I'm reading Joseph Muscat's "Functional Analysis", and I'm having some trouble understanding the proof of proposition 11.3.

First, let's enumerate the statements in Proposition 11.3, with (i) for the kernel one, (ii) for the statement on closure, (iii) for the last one. At the end of this question, you'll find the propositions and corollary used in the proof.

I'm not getting what he states in the last 2 paragraphs, starting with

«So, J is an isomorphism(...).  [Paragraph 1]

By the Corollary (...). [Paragraph 2]»

In [Paragraph 1], is he trying to prove that (iii)<=> (ii) ? And the inequality referred to is $|x+\text{ker}T|\leq c |Tx|$, right?

In [Paragraph 2], in the first sentence, to use the corollary we must be sure that $X/\text{ker}T$ and $imT$ are banach spaces. However, how do we know that $X/\text{ker}T$ is Banach? We know that $X$ is Banach, but how can we know that $\text{ker}T$ is also Banach? Also, in the same paragraph, 2nd sentence, is he trying to prove (i)=>(ii)? I'm not sure I understand the English.

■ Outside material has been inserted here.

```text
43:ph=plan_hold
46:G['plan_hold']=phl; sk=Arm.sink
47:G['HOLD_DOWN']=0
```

Below you'll find the propositions and corollary used in the proof, on whose use I have doubts.

Proposition 8.12 is

The Corollary to the Open Map Theorem states «Every bijective operator(linear and continuous map) between Banach spaces is an isomorphism»

Answer 1

A more illuminating version of the statement of Proposition 11.3 is:

Proposition: We have that $(i) \iff (ii)$ and $(i) \iff (iii)$ where

$(i):$ $X / \ker T \cong \operatorname{Im}T$ via the map $J$ (given in the proof).

$(ii):$ $\operatorname{Im} T$ is closed in $Y$.

$(iii):$ $\exists c>0, \forall x \in X \|x + \ker T\| \leq c \|Tx\|$.

With this statement fixed, the proof up to the point "$J$ is an isomorphism precisely when $J^{-1}$ is continuous." is a proof that $(i)$ is equivalent to $J^{-1}$ being continuous. The rest of the proof then shows that conditions $(ii)$ and $(iii)$ are both equivalent to continuity of $J^{-1}$.

In the case of condition $(iii)$, this is immediate by proposition 8.12 and the assumed inequality. Indeed, the assumed inequality is exactly what we need to apply proposition 8.12 to the map $J$. This establishes that $(i) \iff (iii)$

The second paragraph establishes $(i) \iff (ii)$ (or rather $J^{-1}$ continuous $\iff (ii)$). Since $X$ is complete and $\ker T$ is closed in $X$, we know that $\ker T$ is also complete and so $X / \ker T$ is complete by proposition 8.18. If I understand correctly this clears up your issue with the first part of that paragraph which establishes that $(ii) \implies (i)$.

You are correct that the last sentence shows that $(i) \implies (ii)$. The reasoning is that (by the same comments as in my last paragraph) $X / \ker T$ is complete and hence so is any space isomorphic to it. This means that $(i) \implies \operatorname{Im}T$ is complete and so is closed in $Y$.